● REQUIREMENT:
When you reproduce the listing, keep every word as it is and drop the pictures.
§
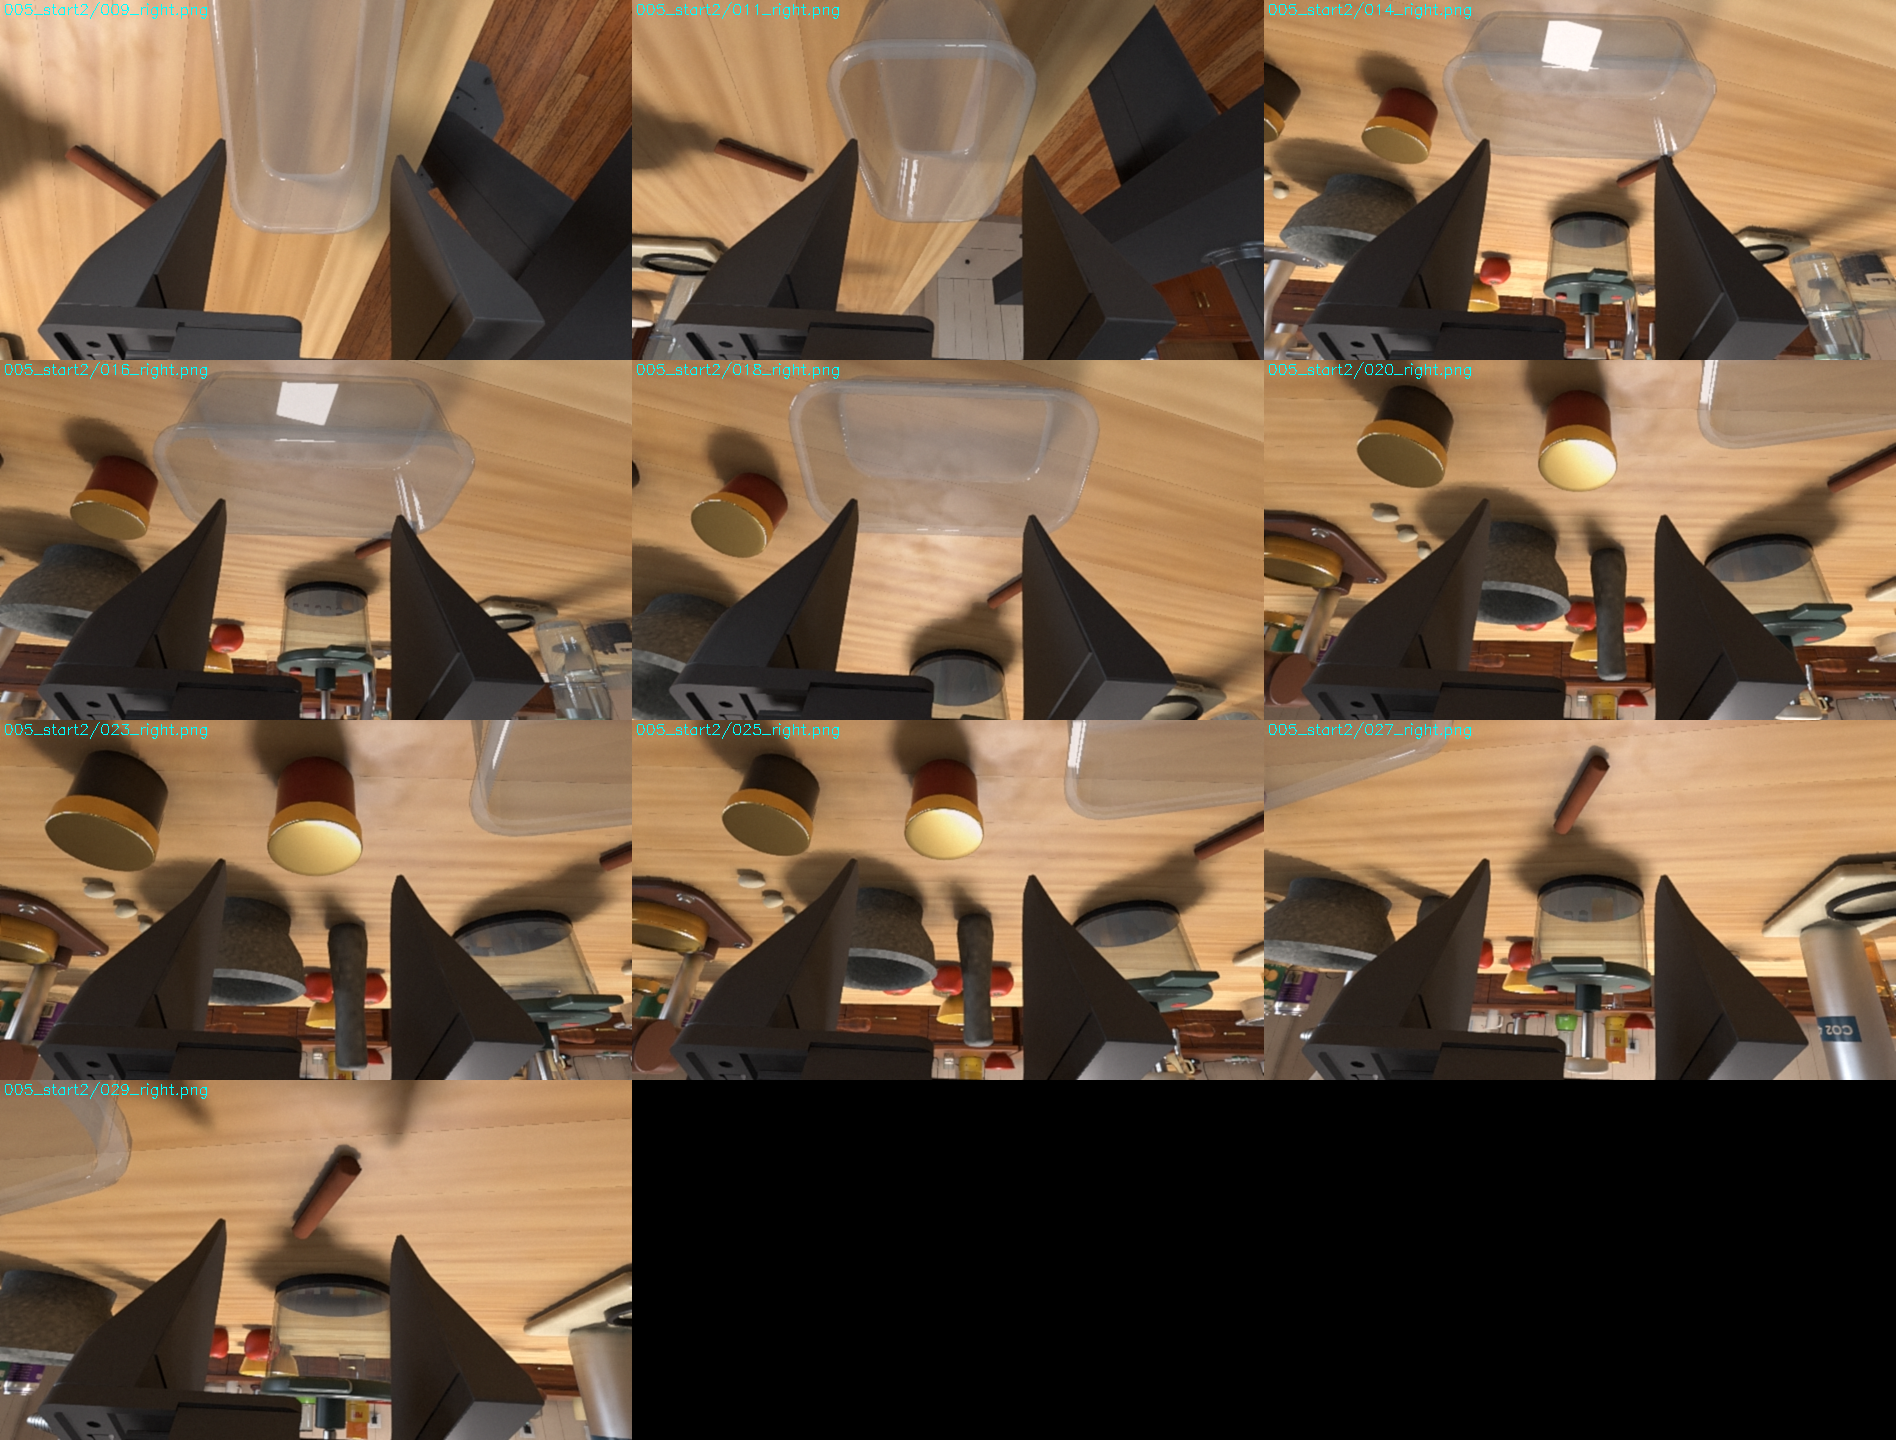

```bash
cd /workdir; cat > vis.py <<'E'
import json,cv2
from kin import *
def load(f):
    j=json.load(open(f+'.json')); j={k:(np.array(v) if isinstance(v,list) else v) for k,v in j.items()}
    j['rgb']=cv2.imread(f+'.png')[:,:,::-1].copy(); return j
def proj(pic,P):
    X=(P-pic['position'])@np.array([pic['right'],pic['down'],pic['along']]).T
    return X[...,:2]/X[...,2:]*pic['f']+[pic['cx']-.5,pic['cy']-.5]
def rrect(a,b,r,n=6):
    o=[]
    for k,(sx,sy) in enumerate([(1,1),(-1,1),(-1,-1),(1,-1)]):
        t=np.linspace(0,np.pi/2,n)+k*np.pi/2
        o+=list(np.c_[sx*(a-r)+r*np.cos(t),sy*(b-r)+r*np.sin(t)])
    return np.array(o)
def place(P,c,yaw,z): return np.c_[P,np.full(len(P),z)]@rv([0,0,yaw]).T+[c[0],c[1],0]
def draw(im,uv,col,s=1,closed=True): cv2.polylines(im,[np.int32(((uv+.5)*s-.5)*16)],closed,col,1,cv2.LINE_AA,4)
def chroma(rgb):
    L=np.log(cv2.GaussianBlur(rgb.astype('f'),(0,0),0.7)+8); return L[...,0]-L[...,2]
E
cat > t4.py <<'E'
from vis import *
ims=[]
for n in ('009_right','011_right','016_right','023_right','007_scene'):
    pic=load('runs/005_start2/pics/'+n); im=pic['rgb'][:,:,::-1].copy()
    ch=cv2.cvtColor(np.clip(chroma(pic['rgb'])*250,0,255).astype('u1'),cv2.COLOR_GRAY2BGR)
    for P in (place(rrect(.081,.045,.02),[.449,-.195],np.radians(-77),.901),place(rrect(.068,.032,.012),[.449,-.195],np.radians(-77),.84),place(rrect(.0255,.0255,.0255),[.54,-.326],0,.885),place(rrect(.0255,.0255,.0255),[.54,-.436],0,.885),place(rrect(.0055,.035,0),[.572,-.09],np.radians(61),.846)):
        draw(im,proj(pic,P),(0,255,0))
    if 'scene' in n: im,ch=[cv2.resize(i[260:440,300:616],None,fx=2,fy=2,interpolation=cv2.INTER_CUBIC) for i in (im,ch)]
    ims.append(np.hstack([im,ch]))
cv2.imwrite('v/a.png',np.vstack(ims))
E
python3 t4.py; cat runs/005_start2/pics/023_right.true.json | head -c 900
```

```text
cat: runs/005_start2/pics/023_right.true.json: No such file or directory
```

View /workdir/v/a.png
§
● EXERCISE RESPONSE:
```bash
cd /workdir; cat > vis.py <<'E'
import json,cv2
from kin import *
def load(f):
    j=json.load(open(f+'.json')); j={k:(np.array(v) if isinstance(v,list) else v) for k,v in j.items()}
    j['rgb']=cv2.imread(f+'.png')[:,:,::-1].copy(); return j
def proj(pic,P):
    X=(P-pic['position'])@np.array([pic['right'],pic['down'],pic['along']]).T
    return X[...,:2]/X[...,2:]*pic['f']+[pic['cx']-.5,pic['cy']-.5]
def rrect(a,b,r,n=6):
    o=[]
    for k,(sx,sy) in enumerate([(1,1),(-1,1),(-1,-1),(1,-1)]):
        t=np.linspace(0,np.pi/2,n)+k*np.pi/2
        o+=list(np.c_[sx*(a-r)+r*np.cos(t),sy*(b-r)+r*np.sin(t)])
    return np.array(o)
def place(P,c,yaw,z): return np.c_[P,np.full(len(P),z)]@rv([0,0,yaw]).T+[c[0],c[1],0]
def draw(im,uv,col,s=1,closed=True): cv2.polylines(im,[np.int32(((uv+.5)*s-.5)*16)],closed,col,1,cv2.LINE_AA,4)
def chroma(rgb):
    L=np.log(cv2.GaussianBlur(rgb.astype('f'),(0,0),0.7)+8); return L[...,0]-L[...,2]
E
cat > t4.py <<'E'
from vis import *
ims=[]
for n in ('009_right','011_right','016_right','023_right','007_scene'):
    pic=load('runs/005_start2/pics/'+n); im=pic['rgb'][:,:,::-1].copy()
    ch=cv2.cvtColor(np.clip(chroma(pic['rgb'])*250,0,255).astype('u1'),cv2.COLOR_GRAY2BGR)
    for P in (place(rrect(.081,.045,.02),[.449,-.195],np.radians(-77),.901),place(rrect(.068,.032,.012),[.449,-.195],np.radians(-77),.84),place(rrect(.0255,.0255,.0255),[.54,-.326],0,.885),place(rrect(.0255,.0255,.0255),[.54,-.436],0,.885),place(rrect(.0055,.035,0),[.572,-.09],np.radians(61),.846)):
        draw(im,proj(pic,P),(0,255,0))
    if 'scene' in n: im,ch=[cv2.resize(i[260:440,300:616],None,fx=2,fy=2,interpolation=cv2.INTER_CUBIC) for i in (im,ch)]
    ims.append(np.hstack([im,ch]))
cv2.imwrite('v/a.png',np.vstack(ims))
E
python3 t4.py; cat runs/005_start2/pics/023_right.true.json | head -c 900
```

```text
cat: runs/005_start2/pics/023_right.true.json: No such file or directory
```

View /workdir/v/a.png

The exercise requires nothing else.